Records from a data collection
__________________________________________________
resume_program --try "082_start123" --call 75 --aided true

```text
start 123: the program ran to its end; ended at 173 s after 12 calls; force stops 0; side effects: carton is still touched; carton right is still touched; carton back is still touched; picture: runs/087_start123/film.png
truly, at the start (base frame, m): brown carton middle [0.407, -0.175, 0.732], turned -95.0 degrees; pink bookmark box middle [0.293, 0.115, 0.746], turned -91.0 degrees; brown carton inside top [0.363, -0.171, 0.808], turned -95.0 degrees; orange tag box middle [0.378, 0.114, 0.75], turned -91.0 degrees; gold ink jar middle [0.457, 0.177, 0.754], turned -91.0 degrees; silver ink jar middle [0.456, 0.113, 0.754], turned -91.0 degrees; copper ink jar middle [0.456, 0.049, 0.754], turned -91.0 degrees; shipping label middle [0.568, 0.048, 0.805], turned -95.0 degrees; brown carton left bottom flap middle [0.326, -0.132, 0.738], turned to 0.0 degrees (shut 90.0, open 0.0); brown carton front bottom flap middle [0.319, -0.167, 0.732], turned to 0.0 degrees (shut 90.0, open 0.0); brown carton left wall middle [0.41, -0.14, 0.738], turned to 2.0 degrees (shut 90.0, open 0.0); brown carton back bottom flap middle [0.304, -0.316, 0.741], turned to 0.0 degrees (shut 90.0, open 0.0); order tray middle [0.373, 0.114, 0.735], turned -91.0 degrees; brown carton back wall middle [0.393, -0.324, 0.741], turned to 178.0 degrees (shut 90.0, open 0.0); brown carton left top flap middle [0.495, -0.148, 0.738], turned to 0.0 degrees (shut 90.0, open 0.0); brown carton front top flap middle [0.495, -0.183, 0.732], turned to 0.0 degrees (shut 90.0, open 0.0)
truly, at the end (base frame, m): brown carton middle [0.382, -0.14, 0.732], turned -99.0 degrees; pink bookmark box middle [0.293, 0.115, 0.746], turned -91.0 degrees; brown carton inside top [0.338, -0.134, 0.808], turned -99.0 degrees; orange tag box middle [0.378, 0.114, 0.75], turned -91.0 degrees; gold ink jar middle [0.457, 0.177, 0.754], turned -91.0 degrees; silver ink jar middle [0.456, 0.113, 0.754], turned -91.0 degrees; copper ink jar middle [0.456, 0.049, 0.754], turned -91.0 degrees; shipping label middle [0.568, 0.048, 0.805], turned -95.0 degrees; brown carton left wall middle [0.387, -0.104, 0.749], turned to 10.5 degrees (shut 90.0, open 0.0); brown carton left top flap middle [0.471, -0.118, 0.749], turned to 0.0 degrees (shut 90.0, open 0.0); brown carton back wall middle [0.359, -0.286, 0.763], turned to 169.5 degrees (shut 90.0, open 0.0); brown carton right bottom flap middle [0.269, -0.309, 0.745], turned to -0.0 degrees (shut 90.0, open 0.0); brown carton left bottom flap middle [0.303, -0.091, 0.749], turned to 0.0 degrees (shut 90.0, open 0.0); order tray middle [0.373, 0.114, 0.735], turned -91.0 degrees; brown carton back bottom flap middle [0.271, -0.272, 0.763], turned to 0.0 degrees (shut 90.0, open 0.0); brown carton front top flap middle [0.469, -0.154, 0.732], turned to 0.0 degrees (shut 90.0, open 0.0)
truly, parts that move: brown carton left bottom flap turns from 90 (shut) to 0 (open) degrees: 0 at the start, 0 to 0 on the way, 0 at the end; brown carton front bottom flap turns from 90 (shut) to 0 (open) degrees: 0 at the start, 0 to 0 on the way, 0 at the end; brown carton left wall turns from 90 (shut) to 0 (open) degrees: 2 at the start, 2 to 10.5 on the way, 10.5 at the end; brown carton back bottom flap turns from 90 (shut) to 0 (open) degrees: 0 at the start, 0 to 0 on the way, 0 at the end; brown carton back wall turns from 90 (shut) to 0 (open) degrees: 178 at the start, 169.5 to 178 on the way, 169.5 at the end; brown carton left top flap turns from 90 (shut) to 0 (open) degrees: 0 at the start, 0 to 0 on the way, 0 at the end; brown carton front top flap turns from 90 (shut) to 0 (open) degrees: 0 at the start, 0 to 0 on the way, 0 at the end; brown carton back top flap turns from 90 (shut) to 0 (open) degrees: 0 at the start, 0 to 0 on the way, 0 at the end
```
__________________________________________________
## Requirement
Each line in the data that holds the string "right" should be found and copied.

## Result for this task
start 123: the program ran to its end; ended at 173 s after 12 calls; force stops 0; side effects: carton is still touched; carton right is still touched; carton back is still touched; picture: runs/087_start123/film.png
truly, at the end (base frame, m): brown carton middle [0.382, -0.14, 0.732], turned -99.0 degrees; pink bookmark box middle [0.293, 0.115, 0.746], turned -91.0 degrees; brown carton inside top [0.338, -0.134, 0.808], turned -99.0 degrees; orange tag box middle [0.378, 0.114, 0.75], turned -91.0 degrees; gold ink jar middle [0.457, 0.177, 0.754], turned -91.0 degrees; silver ink jar middle [0.456, 0.113, 0.754], turned -91.0 degrees; copper ink jar middle [0.456, 0.049, 0.754], turned -91.0 degrees; shipping label middle [0.568, 0.048, 0.805], turned -95.0 degrees; brown carton left wall middle [0.387, -0.104, 0.749], turned to 10.5 degrees (shut 90.0, open 0.0); brown carton left top flap middle [0.471, -0.118, 0.749], turned to 0.0 degrees (shut 90.0, open 0.0); brown carton back wall middle [0.359, -0.286, 0.763], turned to 169.5 degrees (shut 90.0, open 0.0); brown carton right bottom flap middle [0.269, -0.309, 0.745], turned to -0.0 degrees (shut 90.0, open 0.0); brown carton left bottom flap middle [0.303, -0.091, 0.749], turned to 0.0 degrees (shut 90.0, open 0.0); order tray middle [0.373, 0.114, 0.735], turned -91.0 degrees; brown carton back bottom flap middle [0.271, -0.272, 0.763], turned to 0.0 degrees (shut 90.0, open 0.0); brown carton front top flap middle [0.469, -0.154, 0.732], turned to 0.0 degrees (shut 90.0, open 0.0)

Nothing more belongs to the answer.